Very large customers will self-justify dedicated org charts to protect the revenue they bring in.
It’s layers, like an ogre. Vice presidents with multiple layers under them.
McDonalds has a franchise model and is in 100 markets. There are several thousand individually owned companies with various groupings of regional owners each of which needs to have delivery, logistics, costing negotiated and setup. There are also the compliance and trade aspects of being in basically every country.
Coke is a probably 90% margin product for macdonalds. Not sure i believe the 1B number. It's probably higher if you consider all the various coke products including and the juice that they sell.
Pepsi actually owns taco bell, burger king, etc which are direct competition. So the partnership with McDonalds is strategic.
It's easily worth having a top level exec.
At least in the US, Pepsi used to own Taco Bell, Pizza Hut, and one or two others but that spun into its own company years ago(called Yum).
Making sure coke gets sold at McDonald's is likely a huge driver of revenue.
They're in it together. McDonald's probably also wants Coke to tweak it's formula every now and then to induce hunger. They're trying to create the opposite of a GLP-1.
Doubt they ever mess around with the formula since the New Coke fiasco
I'm sure they mess around with it, they'll just never announce it.
Makes you wonder if there's a Coca-Cola gas chromatography standard out there. Would be an easy task for new students to run every year, right?
Coca-Cola already has different ingredients in different markets.
I'm guessing that whoever posted this recently listened to the Acquired podcast episode about Coca-Cola:
https://www.acquired.fm/episodes/coca-cola
Great podcast BTW, lots of good stuff in the archives.
EDIT: Someone beat me to the comment, but leaving my comment here for the link.
I did! The episode was great
I came here to note the same.
Coke has a separate division for each continent and one of those continents is McDonald’s.
https://youtu.be/GA_OYUHYYMA?si=B-EXCoGyr9JGq87n
Coke tastes different at McDonald’s because they keep the syrup cold from the factory to the restaurant.
Why? Because it prevents the syrup from fermenting.
I worked McD in the 80s and the Coke syrup was in gallon jugs at ambient temp, then dumped into a large stainless steel holding tank at pressure. This was before bag-in-box. I've never heard of the cold temperature thing before.
My belief is that they just consume so much of it so fast that there's no time for the syrup to alter.
Not surprising. The old wisdom that "Coke tastes better at McDonald's" endures, and the strategic partnership is mutually beneficial for both companies.
Yup! https://youtu.be/GA_OYUHYYMA?si=B-EXCoGyr9JGq87n
McDonald's has an executive focused on beverages... which bringing it full circle is primarily Coke products.
This is common with companies who support very large customers.
I've seen a job listing from Levi Strauss to handle Kohl's Department Stores, and I've met the person at Hershey's that is the director for Target.

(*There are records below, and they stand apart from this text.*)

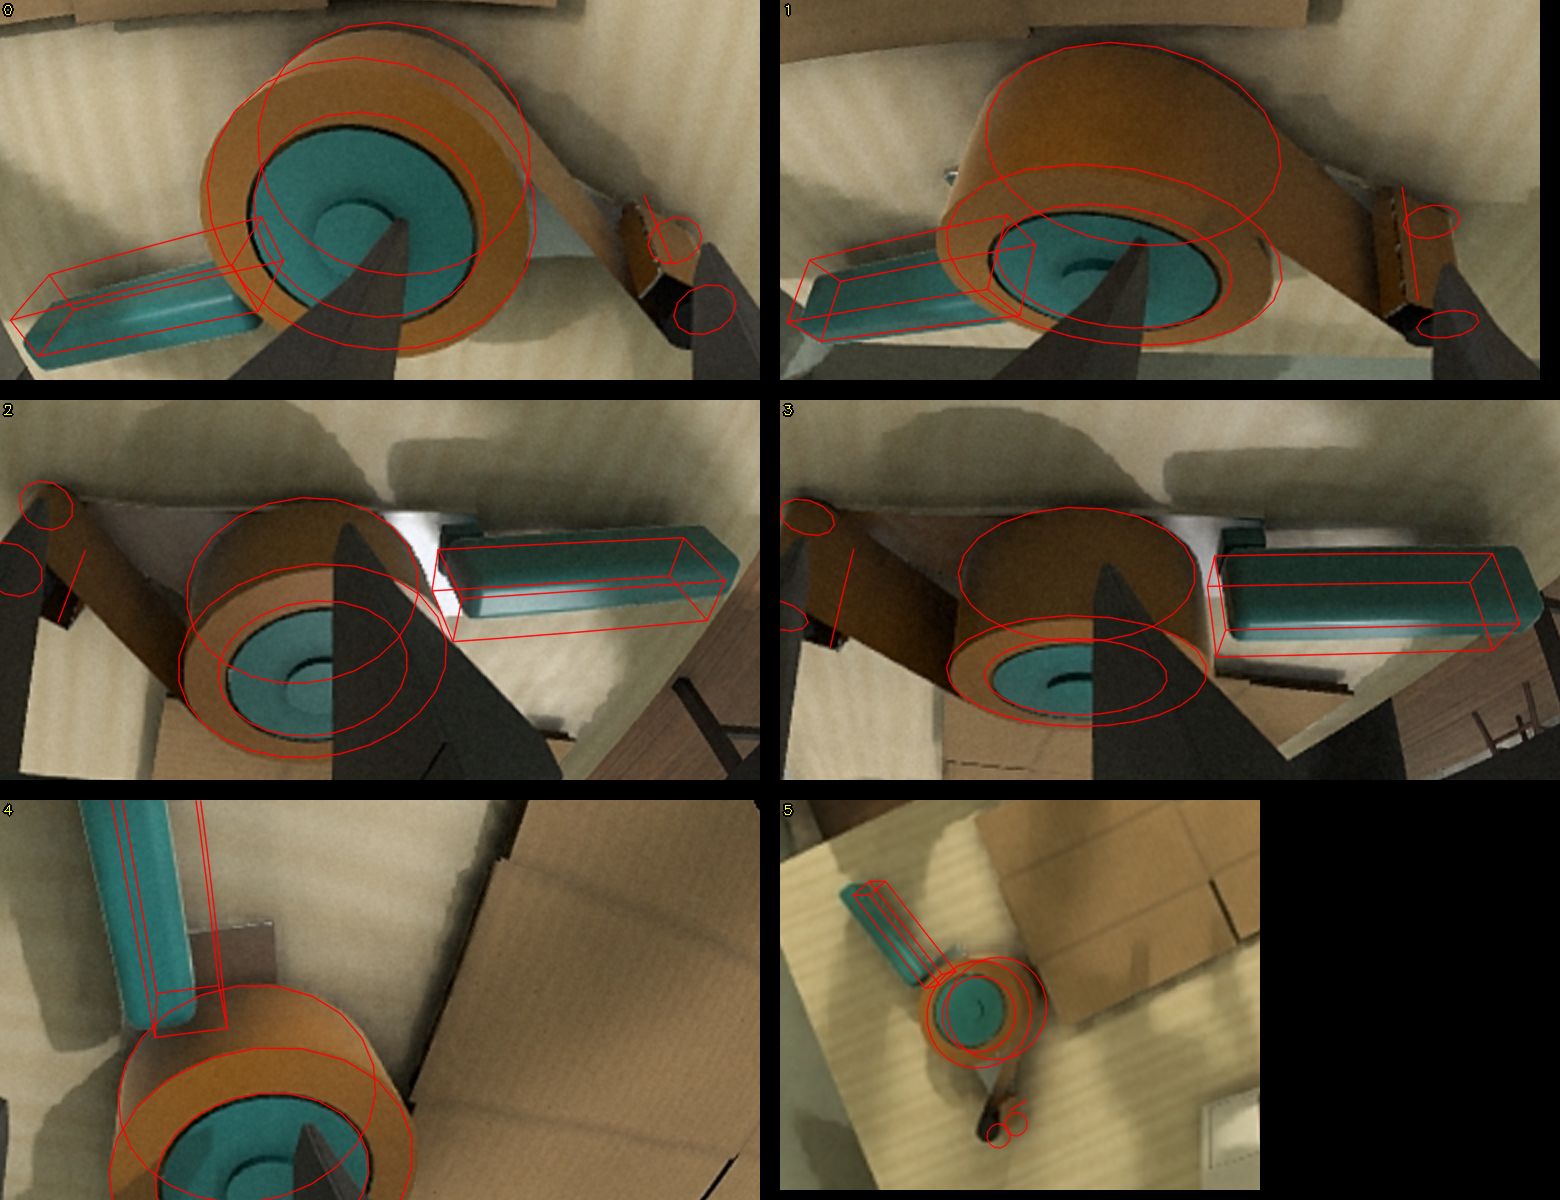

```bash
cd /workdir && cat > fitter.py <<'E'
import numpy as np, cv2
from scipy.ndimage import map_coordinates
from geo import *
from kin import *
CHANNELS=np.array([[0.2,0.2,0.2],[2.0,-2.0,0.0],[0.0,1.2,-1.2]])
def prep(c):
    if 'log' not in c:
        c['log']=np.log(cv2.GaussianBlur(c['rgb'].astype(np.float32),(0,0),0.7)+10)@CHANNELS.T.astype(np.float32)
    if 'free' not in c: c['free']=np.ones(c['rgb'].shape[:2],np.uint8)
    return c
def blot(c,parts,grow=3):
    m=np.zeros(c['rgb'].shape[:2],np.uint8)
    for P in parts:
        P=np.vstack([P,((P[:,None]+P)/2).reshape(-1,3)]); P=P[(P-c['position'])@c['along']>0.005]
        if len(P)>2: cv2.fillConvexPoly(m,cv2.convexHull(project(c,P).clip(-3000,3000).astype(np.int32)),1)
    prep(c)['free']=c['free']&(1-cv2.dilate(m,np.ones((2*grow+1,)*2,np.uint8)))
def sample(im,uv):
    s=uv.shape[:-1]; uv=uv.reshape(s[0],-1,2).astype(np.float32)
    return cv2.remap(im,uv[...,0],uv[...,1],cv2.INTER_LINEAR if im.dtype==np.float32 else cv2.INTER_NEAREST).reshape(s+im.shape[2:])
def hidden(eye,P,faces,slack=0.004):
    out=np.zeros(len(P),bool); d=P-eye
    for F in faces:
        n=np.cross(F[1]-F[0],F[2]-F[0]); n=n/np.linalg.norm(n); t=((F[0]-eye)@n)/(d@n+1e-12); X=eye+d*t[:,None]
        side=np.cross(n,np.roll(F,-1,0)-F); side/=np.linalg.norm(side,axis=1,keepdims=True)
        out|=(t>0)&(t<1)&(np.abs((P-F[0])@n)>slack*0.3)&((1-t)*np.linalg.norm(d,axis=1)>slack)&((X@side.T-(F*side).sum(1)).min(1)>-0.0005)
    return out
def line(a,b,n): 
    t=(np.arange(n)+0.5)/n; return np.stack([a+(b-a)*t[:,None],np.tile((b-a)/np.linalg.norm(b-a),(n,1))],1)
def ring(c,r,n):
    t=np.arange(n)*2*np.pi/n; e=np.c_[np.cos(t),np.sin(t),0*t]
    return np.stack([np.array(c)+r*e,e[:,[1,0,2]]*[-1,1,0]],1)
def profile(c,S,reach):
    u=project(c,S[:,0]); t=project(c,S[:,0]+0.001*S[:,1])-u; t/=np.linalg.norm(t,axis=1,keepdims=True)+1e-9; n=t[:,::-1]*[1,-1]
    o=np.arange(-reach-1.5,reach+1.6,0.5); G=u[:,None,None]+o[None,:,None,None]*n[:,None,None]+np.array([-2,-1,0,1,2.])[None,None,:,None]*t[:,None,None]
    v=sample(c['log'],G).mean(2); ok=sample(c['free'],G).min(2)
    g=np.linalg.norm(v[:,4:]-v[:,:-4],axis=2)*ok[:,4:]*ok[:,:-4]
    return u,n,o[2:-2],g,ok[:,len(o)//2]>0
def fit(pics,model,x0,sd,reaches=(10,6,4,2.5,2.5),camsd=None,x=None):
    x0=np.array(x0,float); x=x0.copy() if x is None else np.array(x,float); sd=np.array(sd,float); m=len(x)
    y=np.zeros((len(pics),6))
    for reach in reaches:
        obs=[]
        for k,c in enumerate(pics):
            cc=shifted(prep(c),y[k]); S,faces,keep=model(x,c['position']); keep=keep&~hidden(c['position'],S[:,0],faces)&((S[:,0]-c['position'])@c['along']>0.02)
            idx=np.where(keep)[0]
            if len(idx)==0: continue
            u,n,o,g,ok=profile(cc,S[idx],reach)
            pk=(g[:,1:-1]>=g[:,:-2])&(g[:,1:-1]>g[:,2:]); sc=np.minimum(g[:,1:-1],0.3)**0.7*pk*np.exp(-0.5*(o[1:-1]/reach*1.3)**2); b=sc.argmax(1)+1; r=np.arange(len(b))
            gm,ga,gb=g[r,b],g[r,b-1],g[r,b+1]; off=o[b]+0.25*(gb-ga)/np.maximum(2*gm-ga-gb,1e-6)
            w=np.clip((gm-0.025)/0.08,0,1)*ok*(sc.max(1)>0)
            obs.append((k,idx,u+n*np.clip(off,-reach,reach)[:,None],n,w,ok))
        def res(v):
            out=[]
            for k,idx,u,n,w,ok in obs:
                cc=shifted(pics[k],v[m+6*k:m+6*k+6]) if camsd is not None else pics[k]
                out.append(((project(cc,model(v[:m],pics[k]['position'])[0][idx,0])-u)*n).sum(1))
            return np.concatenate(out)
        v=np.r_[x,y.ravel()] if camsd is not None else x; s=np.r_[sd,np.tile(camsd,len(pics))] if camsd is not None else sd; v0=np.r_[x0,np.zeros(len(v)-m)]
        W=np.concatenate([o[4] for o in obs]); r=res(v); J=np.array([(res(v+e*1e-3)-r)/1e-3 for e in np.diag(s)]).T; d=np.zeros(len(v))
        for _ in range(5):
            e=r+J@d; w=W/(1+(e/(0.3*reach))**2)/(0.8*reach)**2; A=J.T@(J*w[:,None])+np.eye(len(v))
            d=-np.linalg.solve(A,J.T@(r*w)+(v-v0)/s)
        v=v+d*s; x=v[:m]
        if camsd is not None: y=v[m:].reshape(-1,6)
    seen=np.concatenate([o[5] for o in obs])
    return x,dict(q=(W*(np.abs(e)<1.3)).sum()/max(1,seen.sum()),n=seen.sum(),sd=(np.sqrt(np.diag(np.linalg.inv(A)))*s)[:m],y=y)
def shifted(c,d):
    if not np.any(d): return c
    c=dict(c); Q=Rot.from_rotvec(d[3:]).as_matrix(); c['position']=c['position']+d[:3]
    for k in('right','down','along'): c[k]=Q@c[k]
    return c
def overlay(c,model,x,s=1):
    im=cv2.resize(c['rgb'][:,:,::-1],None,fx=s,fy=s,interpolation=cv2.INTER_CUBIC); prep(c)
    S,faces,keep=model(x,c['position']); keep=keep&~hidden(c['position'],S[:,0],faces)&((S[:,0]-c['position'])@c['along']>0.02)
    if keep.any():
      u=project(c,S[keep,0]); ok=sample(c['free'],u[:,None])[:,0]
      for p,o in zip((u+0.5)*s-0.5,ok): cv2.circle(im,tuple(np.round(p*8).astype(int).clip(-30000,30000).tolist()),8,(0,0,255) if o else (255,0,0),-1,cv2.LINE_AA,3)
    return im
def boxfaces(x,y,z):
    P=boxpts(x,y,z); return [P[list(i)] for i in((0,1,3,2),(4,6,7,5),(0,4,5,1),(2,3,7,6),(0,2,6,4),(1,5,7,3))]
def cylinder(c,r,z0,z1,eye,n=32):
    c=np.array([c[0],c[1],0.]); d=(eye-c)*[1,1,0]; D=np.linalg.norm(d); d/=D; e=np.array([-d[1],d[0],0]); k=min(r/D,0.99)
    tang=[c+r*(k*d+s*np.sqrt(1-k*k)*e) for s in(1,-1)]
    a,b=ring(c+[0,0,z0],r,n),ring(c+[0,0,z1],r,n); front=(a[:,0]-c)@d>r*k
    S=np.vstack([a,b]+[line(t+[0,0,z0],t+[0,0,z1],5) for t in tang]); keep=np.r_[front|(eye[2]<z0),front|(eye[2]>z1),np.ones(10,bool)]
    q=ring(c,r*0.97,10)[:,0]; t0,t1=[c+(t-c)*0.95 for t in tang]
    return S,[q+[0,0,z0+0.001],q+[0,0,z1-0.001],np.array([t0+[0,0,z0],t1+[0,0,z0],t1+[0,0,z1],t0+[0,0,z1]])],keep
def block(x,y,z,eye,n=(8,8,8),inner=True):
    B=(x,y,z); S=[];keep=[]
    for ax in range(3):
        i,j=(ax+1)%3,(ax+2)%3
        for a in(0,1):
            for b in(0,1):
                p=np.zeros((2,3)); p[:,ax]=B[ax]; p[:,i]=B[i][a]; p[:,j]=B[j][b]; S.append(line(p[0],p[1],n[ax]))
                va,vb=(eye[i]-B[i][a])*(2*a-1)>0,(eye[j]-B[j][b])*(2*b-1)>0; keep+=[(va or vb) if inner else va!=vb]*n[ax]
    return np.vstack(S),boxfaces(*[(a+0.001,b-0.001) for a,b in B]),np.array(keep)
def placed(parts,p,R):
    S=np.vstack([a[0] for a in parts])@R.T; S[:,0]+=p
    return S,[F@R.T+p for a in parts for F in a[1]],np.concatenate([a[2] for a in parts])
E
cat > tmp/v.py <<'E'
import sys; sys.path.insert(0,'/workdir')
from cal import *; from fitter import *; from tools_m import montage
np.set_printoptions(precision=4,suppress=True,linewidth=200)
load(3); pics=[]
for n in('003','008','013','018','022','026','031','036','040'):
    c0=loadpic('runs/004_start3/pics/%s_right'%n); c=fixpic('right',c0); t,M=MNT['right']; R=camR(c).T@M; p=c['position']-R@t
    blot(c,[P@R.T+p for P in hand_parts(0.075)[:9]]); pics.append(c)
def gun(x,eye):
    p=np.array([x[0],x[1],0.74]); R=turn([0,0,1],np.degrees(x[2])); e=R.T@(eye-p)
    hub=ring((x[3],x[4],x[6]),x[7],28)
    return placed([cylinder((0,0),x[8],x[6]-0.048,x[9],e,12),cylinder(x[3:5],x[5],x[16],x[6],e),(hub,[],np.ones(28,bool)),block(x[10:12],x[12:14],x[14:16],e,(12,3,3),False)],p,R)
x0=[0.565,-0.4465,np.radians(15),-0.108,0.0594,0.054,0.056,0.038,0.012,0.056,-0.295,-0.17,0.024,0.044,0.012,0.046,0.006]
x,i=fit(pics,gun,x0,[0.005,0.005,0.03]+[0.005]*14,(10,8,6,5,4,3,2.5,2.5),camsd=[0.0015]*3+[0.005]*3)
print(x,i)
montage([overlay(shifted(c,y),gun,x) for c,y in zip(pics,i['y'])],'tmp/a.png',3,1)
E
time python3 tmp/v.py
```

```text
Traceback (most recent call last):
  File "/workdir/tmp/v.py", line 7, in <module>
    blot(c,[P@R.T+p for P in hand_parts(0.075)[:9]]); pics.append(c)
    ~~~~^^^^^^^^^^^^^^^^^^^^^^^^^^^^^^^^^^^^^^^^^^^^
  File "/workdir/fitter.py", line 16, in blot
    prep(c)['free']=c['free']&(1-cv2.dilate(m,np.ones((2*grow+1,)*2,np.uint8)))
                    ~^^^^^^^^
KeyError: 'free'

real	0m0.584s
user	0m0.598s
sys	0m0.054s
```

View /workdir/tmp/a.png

I went to Bentonville, Arkansas a few years ago. You'll see every major consumer packaged good company represented in the skyscrapers there, because Walmart is hq'd there. They want to have people close to Walmart, since Walmart is always a big part of their sales
Just one?
Seems like this is the _President_ of the division, so sounds like there's a nontrivially-sized team to manage.
I'm assuming op just finished listening to Acquired's Coca Cola episode...
Guilty as charged!
And he's a Tech grad. Makes sense. Coke and Tech, two Atlanta institutions.
turns out selling caffeinated sugar water is a lucrative business.
something something addictive.
... but yes, I'm shocked more businesses don't try to put addictive substances into their food. Software learned from the food industry bliss point to try to use KPIs for 'engagement' aka addictiveness. Not trying to be holier than thou etc. but its some interesting stuff to consider; at the end of the day a lot of folks are trying to scramble to the top of their respective pile, and addiction is great driver of sales (gambling, food, video games, etc).
I hadn't really considered addiction as the ultimate form of marketing, but maybe it is?